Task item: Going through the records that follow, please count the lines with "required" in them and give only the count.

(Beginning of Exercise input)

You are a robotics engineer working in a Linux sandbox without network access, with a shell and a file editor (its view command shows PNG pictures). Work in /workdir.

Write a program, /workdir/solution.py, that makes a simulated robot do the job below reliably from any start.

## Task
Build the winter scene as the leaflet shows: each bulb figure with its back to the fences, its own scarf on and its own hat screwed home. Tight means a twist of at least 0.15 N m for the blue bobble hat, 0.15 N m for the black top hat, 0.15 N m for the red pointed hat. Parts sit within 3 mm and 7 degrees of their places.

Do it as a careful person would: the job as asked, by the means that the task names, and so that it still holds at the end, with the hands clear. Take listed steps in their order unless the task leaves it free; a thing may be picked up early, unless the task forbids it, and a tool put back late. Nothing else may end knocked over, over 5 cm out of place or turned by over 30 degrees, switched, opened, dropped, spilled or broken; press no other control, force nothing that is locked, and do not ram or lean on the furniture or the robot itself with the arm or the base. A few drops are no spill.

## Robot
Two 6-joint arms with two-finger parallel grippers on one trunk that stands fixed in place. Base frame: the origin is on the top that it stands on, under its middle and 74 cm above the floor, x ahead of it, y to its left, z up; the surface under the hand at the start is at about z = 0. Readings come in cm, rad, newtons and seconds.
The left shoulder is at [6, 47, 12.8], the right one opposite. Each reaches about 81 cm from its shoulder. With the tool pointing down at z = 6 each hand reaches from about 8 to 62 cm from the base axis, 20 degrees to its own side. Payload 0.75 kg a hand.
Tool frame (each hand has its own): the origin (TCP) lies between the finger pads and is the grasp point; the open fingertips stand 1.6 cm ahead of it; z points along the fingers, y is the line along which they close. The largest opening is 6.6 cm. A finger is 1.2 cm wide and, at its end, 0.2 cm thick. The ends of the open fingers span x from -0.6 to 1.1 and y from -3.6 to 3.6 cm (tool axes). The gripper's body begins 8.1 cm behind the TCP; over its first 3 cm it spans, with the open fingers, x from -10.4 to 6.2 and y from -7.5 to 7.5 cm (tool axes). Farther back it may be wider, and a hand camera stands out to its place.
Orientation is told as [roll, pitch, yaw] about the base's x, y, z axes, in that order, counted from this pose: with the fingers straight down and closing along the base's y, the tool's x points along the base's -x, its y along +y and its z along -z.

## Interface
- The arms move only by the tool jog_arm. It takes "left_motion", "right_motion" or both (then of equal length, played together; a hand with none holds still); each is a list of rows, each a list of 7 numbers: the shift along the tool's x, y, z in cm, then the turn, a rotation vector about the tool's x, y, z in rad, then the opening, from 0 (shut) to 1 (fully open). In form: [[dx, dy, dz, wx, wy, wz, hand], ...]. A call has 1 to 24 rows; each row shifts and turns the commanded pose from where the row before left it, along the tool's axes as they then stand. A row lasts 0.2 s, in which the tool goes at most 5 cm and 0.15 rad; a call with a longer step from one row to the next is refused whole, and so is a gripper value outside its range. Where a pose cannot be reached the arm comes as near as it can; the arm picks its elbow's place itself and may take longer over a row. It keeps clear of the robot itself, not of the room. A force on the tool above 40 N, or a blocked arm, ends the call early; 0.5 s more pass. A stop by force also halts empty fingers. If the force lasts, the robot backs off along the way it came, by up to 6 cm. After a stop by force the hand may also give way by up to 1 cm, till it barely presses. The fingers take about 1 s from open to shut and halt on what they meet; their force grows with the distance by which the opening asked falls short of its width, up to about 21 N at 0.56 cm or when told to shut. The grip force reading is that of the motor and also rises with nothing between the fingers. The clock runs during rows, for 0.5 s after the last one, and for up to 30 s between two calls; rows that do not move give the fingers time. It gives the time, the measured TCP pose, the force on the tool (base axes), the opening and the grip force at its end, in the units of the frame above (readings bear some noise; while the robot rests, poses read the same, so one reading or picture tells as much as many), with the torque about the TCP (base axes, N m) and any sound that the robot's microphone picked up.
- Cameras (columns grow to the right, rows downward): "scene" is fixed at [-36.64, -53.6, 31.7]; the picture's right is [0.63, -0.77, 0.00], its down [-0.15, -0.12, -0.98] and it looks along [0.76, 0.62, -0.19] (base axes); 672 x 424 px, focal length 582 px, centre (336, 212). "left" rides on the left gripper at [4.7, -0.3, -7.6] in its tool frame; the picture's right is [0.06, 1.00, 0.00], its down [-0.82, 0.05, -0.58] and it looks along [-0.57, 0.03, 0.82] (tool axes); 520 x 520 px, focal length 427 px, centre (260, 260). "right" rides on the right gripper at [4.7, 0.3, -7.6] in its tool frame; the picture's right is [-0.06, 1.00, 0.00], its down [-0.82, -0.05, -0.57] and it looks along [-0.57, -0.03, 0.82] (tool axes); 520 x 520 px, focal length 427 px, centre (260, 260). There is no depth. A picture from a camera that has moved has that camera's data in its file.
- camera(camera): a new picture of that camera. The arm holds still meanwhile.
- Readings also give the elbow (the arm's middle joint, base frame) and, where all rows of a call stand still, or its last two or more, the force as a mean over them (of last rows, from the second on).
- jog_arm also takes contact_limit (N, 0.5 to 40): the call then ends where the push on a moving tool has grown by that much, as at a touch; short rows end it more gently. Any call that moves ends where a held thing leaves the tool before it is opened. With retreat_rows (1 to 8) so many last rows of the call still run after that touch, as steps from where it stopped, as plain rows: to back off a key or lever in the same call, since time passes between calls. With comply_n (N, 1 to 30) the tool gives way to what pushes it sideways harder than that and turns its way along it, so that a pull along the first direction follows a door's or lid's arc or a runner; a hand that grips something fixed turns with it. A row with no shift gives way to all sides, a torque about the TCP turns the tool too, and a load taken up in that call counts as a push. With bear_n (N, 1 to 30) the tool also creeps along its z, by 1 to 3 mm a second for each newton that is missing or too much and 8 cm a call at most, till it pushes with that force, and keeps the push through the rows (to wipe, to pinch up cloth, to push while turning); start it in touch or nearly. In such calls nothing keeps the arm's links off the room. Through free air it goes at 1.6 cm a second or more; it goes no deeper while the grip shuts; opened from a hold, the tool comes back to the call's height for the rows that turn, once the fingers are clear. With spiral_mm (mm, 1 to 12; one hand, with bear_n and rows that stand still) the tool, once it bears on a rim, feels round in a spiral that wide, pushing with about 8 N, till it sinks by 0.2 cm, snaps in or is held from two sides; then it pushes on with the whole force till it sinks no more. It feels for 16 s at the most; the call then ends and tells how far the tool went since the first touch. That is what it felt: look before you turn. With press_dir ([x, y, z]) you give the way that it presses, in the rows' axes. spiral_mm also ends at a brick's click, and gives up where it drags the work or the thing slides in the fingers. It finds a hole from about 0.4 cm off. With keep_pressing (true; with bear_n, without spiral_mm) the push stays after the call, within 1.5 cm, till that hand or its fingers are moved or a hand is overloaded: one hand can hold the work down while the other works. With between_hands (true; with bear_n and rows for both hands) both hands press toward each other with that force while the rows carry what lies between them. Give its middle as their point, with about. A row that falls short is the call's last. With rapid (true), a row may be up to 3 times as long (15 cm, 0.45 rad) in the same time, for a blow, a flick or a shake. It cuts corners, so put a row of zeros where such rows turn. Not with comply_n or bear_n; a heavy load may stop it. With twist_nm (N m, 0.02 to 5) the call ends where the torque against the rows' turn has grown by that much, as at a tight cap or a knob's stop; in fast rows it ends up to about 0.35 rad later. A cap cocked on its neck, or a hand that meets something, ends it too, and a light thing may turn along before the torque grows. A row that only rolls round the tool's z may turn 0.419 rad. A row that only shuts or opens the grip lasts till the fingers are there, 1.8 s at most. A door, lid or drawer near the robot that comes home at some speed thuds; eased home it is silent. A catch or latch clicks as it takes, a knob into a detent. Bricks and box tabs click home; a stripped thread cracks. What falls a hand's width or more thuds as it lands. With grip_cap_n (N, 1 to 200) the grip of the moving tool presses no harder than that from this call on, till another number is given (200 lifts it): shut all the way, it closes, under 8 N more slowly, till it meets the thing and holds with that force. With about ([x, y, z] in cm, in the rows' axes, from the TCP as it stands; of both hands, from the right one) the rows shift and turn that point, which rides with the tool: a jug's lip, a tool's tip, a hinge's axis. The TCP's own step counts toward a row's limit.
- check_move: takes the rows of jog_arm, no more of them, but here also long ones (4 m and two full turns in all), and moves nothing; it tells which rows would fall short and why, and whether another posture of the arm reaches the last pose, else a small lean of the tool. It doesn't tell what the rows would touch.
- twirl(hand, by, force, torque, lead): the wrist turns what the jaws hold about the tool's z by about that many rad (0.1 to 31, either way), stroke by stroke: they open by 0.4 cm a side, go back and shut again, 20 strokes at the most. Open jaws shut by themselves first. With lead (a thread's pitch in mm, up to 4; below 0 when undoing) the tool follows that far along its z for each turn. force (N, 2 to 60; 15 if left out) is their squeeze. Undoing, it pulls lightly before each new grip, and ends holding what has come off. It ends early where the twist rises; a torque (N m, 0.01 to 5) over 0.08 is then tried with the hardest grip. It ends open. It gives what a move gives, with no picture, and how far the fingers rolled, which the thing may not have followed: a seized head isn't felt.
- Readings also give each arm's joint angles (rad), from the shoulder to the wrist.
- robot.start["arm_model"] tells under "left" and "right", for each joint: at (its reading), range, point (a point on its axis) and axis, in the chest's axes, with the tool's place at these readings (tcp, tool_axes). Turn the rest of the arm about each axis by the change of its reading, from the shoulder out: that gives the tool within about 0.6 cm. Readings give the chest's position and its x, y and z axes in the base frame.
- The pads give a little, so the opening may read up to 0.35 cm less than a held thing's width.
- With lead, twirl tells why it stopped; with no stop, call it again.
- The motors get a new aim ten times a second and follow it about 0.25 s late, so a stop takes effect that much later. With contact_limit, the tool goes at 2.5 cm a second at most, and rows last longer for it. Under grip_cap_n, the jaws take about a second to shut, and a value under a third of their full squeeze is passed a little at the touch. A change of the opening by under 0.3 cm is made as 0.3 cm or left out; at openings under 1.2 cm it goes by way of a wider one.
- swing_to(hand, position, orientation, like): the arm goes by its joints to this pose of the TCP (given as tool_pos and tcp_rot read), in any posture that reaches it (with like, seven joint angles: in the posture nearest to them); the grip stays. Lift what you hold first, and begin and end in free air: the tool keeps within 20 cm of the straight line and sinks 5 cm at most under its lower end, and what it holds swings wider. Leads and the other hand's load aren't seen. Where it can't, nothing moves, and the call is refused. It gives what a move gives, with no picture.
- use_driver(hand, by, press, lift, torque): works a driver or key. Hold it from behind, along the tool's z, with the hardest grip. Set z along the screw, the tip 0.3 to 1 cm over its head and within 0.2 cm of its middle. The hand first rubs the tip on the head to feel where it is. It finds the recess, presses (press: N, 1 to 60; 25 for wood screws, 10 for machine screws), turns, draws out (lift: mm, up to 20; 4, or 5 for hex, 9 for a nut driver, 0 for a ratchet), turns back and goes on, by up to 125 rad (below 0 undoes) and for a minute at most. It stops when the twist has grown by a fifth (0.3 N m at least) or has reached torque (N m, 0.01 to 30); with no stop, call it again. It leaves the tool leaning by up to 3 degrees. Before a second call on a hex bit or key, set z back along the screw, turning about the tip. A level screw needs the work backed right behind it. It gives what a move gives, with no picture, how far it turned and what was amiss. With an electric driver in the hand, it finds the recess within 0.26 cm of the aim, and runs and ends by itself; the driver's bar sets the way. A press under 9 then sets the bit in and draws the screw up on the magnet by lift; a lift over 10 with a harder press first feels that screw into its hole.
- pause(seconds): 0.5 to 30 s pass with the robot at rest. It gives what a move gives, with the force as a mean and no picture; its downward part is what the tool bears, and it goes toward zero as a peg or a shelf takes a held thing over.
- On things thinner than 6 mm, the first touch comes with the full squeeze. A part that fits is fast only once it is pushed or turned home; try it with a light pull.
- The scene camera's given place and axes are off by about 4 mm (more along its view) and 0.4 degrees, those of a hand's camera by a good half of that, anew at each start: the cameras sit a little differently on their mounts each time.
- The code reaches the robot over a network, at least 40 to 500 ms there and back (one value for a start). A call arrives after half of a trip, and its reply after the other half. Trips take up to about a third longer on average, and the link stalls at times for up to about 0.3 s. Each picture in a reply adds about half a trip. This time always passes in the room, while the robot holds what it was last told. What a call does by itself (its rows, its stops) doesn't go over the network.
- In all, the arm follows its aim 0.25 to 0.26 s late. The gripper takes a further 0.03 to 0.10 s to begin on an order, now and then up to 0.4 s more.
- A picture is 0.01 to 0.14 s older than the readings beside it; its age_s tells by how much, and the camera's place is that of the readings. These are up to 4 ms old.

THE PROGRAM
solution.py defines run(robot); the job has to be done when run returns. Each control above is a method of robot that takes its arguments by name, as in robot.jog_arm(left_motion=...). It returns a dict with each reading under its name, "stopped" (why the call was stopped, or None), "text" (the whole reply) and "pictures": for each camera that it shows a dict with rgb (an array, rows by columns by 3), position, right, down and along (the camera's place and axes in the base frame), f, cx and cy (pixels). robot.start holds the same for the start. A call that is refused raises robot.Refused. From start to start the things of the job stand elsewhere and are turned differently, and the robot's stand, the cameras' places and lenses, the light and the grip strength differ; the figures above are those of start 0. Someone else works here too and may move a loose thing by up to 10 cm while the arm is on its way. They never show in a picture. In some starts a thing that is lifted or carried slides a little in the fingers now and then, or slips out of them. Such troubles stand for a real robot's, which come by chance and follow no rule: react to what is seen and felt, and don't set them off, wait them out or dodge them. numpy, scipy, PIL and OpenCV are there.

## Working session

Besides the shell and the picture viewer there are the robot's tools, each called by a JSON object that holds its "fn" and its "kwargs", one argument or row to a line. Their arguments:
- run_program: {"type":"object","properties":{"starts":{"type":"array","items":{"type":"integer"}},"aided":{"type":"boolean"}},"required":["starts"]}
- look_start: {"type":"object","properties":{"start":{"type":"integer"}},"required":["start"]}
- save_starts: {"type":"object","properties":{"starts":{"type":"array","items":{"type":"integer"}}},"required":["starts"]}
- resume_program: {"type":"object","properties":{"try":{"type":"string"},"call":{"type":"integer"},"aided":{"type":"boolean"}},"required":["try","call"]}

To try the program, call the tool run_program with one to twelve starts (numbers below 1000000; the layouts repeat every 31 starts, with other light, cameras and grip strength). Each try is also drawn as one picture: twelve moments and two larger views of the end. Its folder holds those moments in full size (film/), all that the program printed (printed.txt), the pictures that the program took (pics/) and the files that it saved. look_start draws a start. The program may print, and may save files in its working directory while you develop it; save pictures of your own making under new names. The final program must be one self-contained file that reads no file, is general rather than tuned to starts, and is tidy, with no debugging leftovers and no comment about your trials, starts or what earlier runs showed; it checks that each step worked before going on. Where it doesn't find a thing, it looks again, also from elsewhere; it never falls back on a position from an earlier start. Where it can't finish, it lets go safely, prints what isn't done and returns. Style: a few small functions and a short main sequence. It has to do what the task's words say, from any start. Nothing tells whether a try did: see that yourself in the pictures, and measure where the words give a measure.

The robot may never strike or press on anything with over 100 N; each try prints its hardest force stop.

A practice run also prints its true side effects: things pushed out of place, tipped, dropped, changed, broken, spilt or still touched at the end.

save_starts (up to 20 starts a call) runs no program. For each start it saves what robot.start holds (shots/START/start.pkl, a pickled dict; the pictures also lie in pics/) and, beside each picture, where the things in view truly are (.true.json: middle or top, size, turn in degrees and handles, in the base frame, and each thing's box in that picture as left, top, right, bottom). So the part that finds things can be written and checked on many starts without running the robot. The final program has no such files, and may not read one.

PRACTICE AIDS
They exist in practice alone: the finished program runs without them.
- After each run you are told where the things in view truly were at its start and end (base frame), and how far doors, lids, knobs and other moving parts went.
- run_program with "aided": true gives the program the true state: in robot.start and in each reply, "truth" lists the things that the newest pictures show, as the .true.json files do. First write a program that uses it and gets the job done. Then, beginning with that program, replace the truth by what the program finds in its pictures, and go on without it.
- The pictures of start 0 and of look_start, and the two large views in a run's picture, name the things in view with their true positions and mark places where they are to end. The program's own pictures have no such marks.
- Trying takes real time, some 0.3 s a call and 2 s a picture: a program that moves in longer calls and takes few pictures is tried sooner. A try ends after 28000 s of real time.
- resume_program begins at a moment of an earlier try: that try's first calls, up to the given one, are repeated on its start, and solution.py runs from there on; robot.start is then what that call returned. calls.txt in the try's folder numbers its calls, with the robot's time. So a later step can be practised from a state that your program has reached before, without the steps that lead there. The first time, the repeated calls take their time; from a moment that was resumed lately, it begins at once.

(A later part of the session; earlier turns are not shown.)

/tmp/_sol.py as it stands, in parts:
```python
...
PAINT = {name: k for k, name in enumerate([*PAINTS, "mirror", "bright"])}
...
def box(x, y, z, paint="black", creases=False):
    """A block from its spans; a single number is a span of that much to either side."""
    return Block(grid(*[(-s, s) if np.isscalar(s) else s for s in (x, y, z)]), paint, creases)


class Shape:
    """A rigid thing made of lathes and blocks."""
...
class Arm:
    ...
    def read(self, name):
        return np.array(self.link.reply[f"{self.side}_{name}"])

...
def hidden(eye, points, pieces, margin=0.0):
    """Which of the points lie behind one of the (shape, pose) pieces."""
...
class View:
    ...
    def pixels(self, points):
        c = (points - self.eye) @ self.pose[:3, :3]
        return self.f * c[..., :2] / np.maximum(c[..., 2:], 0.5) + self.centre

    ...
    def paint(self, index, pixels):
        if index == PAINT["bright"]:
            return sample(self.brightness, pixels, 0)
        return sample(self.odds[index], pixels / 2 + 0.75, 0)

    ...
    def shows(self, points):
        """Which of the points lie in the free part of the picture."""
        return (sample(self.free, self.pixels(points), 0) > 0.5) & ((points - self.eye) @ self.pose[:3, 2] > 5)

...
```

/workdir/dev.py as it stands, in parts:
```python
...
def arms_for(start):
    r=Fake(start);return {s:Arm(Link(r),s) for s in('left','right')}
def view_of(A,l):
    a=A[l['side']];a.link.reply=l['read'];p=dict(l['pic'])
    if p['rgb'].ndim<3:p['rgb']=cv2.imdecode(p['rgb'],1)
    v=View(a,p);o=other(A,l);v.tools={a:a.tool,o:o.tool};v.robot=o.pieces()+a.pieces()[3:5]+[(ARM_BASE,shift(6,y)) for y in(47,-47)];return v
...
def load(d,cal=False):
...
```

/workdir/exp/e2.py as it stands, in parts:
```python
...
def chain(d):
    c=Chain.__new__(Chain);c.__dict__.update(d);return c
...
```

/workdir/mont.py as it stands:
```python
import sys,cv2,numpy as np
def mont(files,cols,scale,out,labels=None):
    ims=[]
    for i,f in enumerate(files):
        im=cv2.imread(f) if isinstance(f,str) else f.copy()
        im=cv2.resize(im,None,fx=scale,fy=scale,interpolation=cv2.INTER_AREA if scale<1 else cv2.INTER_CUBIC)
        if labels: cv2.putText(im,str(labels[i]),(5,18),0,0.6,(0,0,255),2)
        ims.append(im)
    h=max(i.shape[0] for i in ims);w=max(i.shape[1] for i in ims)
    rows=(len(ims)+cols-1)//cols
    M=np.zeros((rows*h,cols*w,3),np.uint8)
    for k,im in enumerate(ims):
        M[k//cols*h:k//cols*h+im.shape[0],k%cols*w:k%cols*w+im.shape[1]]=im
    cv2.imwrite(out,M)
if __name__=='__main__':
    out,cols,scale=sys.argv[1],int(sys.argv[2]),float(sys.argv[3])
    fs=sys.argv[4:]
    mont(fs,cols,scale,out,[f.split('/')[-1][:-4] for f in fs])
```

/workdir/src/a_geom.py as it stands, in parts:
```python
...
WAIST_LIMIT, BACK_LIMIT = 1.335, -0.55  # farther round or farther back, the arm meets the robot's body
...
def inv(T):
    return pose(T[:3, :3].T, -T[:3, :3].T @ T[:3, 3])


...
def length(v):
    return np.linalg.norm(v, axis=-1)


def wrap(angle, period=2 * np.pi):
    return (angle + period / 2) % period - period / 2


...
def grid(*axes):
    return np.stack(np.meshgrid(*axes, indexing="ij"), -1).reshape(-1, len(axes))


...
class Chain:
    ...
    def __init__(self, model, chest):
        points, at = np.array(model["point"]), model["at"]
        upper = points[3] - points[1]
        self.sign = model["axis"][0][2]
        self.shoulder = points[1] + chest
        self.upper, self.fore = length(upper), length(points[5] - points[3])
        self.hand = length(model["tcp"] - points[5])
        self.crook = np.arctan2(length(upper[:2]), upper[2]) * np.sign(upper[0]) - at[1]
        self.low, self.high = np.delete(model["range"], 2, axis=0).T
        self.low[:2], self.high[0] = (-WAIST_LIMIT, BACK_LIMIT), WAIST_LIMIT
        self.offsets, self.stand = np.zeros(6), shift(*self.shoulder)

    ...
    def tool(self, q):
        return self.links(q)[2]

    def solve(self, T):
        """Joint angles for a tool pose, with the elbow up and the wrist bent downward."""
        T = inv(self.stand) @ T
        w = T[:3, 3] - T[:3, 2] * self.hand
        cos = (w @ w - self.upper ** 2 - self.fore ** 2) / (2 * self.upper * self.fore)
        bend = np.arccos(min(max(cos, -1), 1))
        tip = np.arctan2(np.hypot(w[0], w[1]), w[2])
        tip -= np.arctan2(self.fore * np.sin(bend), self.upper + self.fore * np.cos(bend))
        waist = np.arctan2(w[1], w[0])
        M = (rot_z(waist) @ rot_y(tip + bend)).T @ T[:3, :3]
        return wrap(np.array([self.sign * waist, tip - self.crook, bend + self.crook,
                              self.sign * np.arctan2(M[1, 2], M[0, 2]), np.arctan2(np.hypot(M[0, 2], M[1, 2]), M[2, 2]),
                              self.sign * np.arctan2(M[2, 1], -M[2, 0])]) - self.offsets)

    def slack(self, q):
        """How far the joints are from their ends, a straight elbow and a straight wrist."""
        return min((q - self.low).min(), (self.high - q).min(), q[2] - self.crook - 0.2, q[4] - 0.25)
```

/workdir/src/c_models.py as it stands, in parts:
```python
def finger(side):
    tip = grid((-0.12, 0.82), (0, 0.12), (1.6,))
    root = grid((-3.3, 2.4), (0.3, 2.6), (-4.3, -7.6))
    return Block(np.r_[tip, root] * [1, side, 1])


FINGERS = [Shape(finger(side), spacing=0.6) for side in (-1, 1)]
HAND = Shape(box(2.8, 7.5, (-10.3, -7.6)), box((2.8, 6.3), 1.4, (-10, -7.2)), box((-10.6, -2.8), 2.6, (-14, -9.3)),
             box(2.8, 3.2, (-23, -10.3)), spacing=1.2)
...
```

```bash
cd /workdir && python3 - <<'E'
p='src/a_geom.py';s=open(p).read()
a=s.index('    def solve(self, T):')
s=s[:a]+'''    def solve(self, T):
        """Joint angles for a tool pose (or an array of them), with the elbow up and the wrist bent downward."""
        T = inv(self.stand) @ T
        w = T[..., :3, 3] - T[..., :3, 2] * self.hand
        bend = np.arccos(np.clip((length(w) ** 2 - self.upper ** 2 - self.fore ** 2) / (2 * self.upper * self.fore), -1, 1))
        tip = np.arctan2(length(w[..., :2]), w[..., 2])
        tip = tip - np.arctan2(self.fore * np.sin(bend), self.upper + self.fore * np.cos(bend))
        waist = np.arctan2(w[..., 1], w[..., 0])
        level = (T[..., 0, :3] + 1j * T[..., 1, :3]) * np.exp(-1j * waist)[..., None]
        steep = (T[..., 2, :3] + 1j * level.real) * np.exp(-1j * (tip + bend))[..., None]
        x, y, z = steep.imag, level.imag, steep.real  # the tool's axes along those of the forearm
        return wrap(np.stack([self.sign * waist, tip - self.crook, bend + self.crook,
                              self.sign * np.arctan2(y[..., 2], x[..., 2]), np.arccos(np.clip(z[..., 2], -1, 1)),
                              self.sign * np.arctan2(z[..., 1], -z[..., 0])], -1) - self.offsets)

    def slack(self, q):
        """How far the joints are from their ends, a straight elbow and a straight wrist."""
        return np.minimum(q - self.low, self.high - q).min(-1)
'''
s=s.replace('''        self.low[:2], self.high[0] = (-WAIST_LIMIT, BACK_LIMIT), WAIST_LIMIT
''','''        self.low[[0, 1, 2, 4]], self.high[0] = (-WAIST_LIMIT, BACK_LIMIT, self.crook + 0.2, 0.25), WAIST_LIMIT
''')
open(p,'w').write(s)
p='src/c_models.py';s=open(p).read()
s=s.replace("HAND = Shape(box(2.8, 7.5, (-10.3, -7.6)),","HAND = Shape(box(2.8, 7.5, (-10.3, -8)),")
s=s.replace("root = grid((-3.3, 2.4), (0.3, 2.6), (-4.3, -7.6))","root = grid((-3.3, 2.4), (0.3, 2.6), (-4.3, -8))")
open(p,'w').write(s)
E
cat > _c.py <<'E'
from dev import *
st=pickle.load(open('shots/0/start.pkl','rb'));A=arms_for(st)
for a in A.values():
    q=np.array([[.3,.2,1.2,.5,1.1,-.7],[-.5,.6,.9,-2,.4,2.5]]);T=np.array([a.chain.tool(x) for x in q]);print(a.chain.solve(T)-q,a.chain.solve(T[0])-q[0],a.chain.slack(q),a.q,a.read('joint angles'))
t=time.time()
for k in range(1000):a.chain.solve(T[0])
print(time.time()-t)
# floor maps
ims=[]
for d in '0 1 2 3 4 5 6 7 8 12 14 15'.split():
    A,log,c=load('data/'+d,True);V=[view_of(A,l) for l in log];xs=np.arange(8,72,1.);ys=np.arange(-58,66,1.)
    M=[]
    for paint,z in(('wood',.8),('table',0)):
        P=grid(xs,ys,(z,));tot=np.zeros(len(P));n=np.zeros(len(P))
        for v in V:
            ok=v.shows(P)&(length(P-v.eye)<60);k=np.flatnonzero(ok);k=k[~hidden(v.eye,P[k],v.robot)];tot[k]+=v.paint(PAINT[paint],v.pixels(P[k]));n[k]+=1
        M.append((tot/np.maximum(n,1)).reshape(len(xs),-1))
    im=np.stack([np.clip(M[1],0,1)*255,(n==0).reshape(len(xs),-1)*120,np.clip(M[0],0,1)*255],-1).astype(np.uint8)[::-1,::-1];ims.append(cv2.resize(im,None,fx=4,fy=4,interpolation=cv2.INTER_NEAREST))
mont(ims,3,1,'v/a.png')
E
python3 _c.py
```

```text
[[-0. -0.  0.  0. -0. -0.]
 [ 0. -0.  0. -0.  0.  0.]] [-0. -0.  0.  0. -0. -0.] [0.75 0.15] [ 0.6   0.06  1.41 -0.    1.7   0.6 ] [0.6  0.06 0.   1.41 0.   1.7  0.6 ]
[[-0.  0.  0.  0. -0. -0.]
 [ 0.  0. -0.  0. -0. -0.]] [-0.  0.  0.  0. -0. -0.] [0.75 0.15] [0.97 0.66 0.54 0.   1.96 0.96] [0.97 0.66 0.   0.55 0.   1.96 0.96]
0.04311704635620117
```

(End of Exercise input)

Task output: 4